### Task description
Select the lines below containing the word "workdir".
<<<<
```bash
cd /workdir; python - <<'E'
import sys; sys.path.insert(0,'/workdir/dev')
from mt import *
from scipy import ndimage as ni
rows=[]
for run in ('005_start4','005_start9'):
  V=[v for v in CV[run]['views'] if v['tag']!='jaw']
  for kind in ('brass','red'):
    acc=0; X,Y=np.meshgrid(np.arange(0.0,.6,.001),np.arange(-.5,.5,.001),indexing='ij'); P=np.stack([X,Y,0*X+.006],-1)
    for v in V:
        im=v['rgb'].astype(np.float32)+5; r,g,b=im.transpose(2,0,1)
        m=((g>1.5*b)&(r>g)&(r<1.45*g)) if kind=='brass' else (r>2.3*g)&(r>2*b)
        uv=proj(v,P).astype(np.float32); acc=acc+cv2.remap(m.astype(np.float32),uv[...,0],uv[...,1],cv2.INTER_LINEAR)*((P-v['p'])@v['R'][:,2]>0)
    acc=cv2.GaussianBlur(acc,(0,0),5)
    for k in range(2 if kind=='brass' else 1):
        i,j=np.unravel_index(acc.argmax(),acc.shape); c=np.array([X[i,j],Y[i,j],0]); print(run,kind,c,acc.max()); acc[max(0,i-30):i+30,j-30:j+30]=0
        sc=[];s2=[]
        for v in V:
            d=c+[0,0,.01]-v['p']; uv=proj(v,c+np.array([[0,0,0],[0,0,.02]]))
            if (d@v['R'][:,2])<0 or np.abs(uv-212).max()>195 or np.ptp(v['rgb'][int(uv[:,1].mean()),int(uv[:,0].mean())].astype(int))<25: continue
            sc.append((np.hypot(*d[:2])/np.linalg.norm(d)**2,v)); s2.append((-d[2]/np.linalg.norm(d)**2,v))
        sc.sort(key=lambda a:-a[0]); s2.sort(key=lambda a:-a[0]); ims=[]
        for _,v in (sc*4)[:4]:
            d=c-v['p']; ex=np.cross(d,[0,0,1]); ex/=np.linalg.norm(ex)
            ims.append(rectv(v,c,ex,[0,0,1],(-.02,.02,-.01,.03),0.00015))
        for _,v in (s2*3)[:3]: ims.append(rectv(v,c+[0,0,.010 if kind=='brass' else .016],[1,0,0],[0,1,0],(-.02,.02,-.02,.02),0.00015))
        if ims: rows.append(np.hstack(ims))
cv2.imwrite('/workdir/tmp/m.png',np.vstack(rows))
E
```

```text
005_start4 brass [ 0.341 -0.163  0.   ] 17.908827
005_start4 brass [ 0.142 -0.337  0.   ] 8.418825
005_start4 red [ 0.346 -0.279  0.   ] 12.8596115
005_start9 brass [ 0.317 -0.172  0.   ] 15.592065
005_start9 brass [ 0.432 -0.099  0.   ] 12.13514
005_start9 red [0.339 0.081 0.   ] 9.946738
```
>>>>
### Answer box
cd /workdir; python - <<'E'
import sys; sys.path.insert(0,'/workdir/dev')
cv2.imwrite('/workdir/tmp/m.png',np.vstack(rows))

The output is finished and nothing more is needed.